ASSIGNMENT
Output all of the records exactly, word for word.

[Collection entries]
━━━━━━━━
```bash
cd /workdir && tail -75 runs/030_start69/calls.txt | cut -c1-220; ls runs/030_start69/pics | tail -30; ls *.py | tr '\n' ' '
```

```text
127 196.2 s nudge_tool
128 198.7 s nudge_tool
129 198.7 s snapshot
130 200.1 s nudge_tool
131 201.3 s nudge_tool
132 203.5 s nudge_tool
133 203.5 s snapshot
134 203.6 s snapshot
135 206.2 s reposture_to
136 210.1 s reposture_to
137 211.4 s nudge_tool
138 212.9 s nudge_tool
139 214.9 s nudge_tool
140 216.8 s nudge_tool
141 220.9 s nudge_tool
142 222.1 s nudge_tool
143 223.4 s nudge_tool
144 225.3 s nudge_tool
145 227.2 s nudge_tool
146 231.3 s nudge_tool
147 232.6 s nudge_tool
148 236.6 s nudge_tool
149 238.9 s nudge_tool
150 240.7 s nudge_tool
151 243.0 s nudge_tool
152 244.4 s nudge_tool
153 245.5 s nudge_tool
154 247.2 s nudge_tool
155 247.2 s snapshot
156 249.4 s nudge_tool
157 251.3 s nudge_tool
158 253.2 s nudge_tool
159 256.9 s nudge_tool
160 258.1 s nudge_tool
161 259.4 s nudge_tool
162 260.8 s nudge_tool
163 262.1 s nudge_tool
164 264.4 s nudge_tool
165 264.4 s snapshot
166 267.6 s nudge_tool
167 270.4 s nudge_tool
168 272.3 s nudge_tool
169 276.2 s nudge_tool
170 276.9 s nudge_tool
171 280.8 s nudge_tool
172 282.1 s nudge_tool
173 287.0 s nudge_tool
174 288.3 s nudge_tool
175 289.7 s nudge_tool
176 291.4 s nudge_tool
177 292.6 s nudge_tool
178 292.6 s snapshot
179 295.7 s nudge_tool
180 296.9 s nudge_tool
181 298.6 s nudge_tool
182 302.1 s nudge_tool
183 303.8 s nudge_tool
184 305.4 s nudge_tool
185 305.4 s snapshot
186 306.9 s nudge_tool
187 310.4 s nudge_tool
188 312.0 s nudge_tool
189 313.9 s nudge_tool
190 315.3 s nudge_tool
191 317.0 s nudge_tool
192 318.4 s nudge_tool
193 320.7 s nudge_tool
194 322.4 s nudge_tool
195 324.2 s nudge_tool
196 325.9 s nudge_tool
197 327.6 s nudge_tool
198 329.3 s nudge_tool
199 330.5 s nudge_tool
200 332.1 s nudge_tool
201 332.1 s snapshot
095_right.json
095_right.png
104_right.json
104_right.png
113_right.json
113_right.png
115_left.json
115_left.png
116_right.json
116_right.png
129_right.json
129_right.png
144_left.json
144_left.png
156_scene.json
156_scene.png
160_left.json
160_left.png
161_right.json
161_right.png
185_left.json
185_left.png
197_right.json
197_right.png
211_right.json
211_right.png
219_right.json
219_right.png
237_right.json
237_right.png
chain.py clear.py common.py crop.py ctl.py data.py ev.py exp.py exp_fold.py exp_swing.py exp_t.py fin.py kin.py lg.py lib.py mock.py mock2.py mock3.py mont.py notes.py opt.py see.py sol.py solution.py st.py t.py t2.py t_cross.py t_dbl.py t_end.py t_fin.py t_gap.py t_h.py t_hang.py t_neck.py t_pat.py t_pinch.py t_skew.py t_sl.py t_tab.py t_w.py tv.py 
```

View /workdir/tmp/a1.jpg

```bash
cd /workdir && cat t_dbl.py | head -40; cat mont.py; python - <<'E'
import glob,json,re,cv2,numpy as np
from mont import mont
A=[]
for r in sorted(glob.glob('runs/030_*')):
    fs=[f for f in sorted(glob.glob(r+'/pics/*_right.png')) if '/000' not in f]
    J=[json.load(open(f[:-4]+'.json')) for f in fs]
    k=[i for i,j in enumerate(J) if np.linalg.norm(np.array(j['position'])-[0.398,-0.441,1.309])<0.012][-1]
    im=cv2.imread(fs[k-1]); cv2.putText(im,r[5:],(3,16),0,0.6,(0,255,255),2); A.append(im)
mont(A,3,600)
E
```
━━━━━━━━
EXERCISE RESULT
```bash
cd /workdir && tail -75 runs/030_start69/calls.txt | cut -c1-220; ls runs/030_start69/pics | tail -30; ls *.py | tr '\n' ' '
```

```text
127 196.2 s nudge_tool
128 198.7 s nudge_tool
129 198.7 s snapshot
130 200.1 s nudge_tool
131 201.3 s nudge_tool
132 203.5 s nudge_tool
133 203.5 s snapshot
134 203.6 s snapshot
135 206.2 s reposture_to
136 210.1 s reposture_to
137 211.4 s nudge_tool
138 212.9 s nudge_tool
139 214.9 s nudge_tool
140 216.8 s nudge_tool
141 220.9 s nudge_tool
142 222.1 s nudge_tool
143 223.4 s nudge_tool
144 225.3 s nudge_tool
145 227.2 s nudge_tool
146 231.3 s nudge_tool
147 232.6 s nudge_tool
148 236.6 s nudge_tool
149 238.9 s nudge_tool
150 240.7 s nudge_tool
151 243.0 s nudge_tool
152 244.4 s nudge_tool
153 245.5 s nudge_tool
154 247.2 s nudge_tool
155 247.2 s snapshot
156 249.4 s nudge_tool
157 251.3 s nudge_tool
158 253.2 s nudge_tool
159 256.9 s nudge_tool
160 258.1 s nudge_tool
161 259.4 s nudge_tool
162 260.8 s nudge_tool
163 262.1 s nudge_tool
164 264.4 s nudge_tool
165 264.4 s snapshot
166 267.6 s nudge_tool
167 270.4 s nudge_tool
168 272.3 s nudge_tool
169 276.2 s nudge_tool
170 276.9 s nudge_tool
171 280.8 s nudge_tool
172 282.1 s nudge_tool
173 287.0 s nudge_tool
174 288.3 s nudge_tool
175 289.7 s nudge_tool
176 291.4 s nudge_tool
177 292.6 s nudge_tool
178 292.6 s snapshot
179 295.7 s nudge_tool
180 296.9 s nudge_tool
181 298.6 s nudge_tool
182 302.1 s nudge_tool
183 303.8 s nudge_tool
184 305.4 s nudge_tool
185 305.4 s snapshot
186 306.9 s nudge_tool
187 310.4 s nudge_tool
188 312.0 s nudge_tool
189 313.9 s nudge_tool
190 315.3 s nudge_tool
191 317.0 s nudge_tool
192 318.4 s nudge_tool
193 320.7 s nudge_tool
194 322.4 s nudge_tool
195 324.2 s nudge_tool
196 325.9 s nudge_tool
197 327.6 s nudge_tool
198 329.3 s nudge_tool
199 330.5 s nudge_tool
200 332.1 s nudge_tool
201 332.1 s snapshot
095_right.json
095_right.png
104_right.json
104_right.png
113_right.json
113_right.png
115_left.json
115_left.png
116_right.json
116_right.png
129_right.json
129_right.png
144_left.json
144_left.png
156_scene.json
156_scene.png
160_left.json
160_left.png
161_right.json
161_right.png
185_left.json
185_left.png
197_right.json
197_right.png
211_right.json
211_right.png
219_right.json
219_right.png
237_right.json
237_right.png
chain.py clear.py common.py crop.py ctl.py data.py ev.py exp.py exp_fold.py exp_swing.py exp_t.py fin.py kin.py lg.py lib.py mock.py mock2.py mock3.py mont.py notes.py opt.py see.py sol.py solution.py st.py t.py t2.py t_cross.py t_dbl.py t_end.py t_fin.py t_gap.py t_h.py t_hang.py t_neck.py t_pat.py t_pinch.py t_skew.py t_sl.py t_tab.py t_w.py tv.py 
```

View /workdir/tmp/a1.jpg

```bash
cd /workdir && cat t_dbl.py | head -40; cat mont.py; python - <<'E'
import glob,json,re,cv2,numpy as np
from mont import mont
A=[]
for r in sorted(glob.glob('runs/030_*')):
    fs=[f for f in sorted(glob.glob(r+'/pics/*_right.png')) if '/000' not in f]
    J=[json.load(open(f[:-4]+'.json')) for f in fs]
    k=[i for i,j in enumerate(J) if np.linalg.norm(np.array(j['position'])-[0.398,-0.441,1.309])<0.012][-1]
    im=cv2.imread(fs[k-1]); cv2.putText(im,r[5:],(3,16),0,0.6,(0,255,255),2); A.append(im)
mont(A,3,600)
E
```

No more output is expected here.